Marc Soss posted on March 01, 2009 00:09
NRA News, March 2009
By LCDR Marc J. Soss, SC, USN
On 10 October 2008, the Veterans’ Benefits Improvement Act of 2008 (S. 3023) was signed into law. Major provisions of the law directly impact the Veterans Administration Home Loan Guaranty Programs, originally established in 1944 under the original GI Bill, and amends Sections 3703, 3707, and 3710 of Title 38, United States Code. Eligibility requires good credit, no prior mortgage defaults, and a residence with a value at least as much as being borrowed. The end result is enhanced opportunities for veterans to obtain or refinance an existing mortgage (including a sub-prime mortgage) with a VA loan and potentially avoid foreclosure.
Home Loan Guaranty Amount
Section 3703(a)(1) of Title 38, United States Code, is amended to provide that for any loan closed between 10 October 2008 and 31 December 2011 (except in Alaska, Guam, Hawaii, and the U.S. Virgin Islands), the maximum loan guaranty amount will be the greater of twenty-five (25%) percent of (a) $417,000 or (b) 125 percent of the area median price for a single-family residence, but in no case to exceed 175 percent of the limitation determined under section 305(a)(2) for the calendar year in which the loan is originated. This equates to a maximum loan amount of $1,094,625 (in January 2009).

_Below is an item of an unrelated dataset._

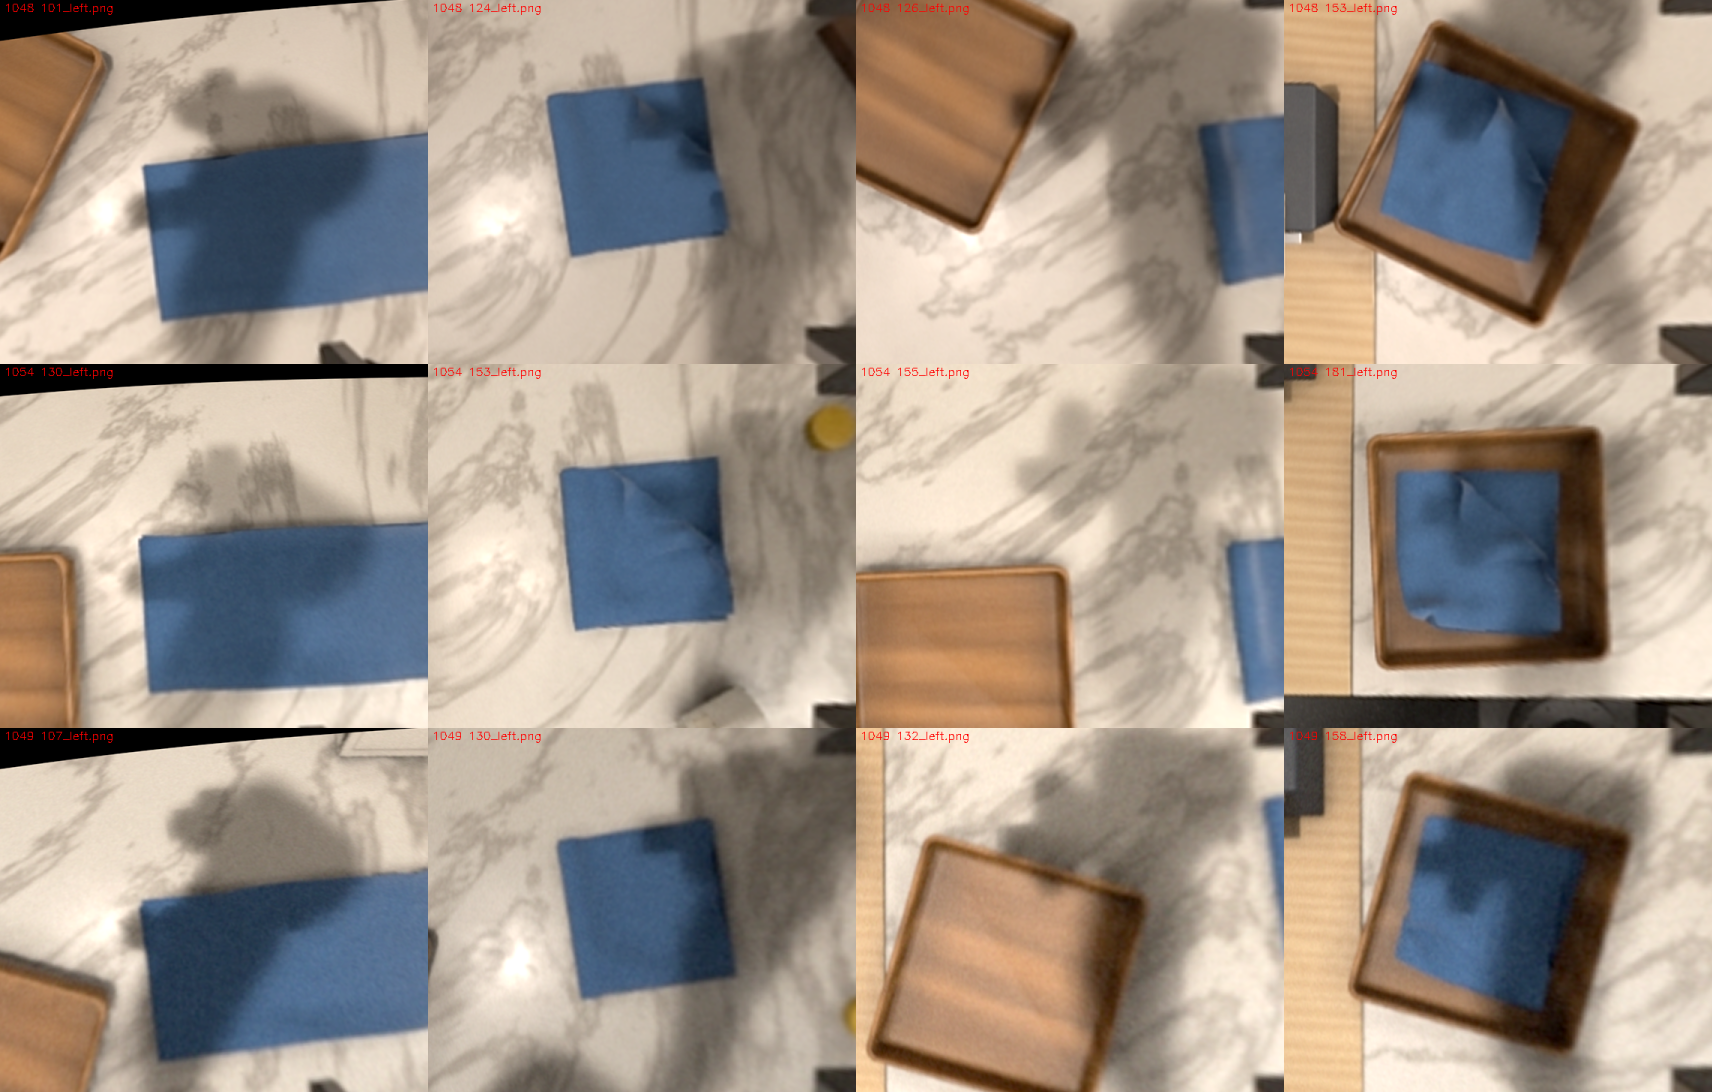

In Alaska, Guam, Hawaii, and the U.S. Virgin Islands, the maximum loan guaranty amount will be the greater of twenty-five (25%) percent of (a) $625,500 or (b) 125 percent of the area median price for a single-family residence. This equates to a maximum loan amount of $1,641,937.50 (in January 2009).
The new law also reduces the loan origination fee for home loans to one (1%) percent of the loan value. The maximum loan guaranty amounts will be adjusted annually. In addition, the loan guarantee amount will be reduced by any previously used entitlement that has not been restored.
Home Loan Refinancing
Section 3710(b)(8) of Title 38, United States Code, is amended by increasing to one hundred (100%) percent (up from ninety (90%) percent) the maximum refinanced loan guaranty amount. This will allow home loan refinancing up to $417,000 in most locations, and up to $729,750 in high-cost areas. The amendment also eliminates the loan origination fee for refinancing. All other VA loan program requirements will remain the same.
Extension of Adjustable Rate Loan Guaranty Programs
Section 3707 of Title 38, United States Code, is amended by extending the Adjustable Rate Mortgage (“ARM”) and Hybrid Adjustable Rate Mortgage (“HARM”) programs through 30 September 2012 (the program had expired on 30 September 2008). All VA program requirements related to ARMs and HARMs will remain in effect.
The ARM and HARM programs originated in 1993 as a demonstration project. The program’s interest rate adjustment provisions: (1) correspond to a national interest rate index; (2) adjust the monthly payment on an annual basis; (3) are limited to a single annual interest rate adjustment (with a maximum increase or decrease of one (1%) percentage point; and (4) are limited, over the term of the mortgage, to a maximum increase of five (5%) percentage points above the initial contract interest rate.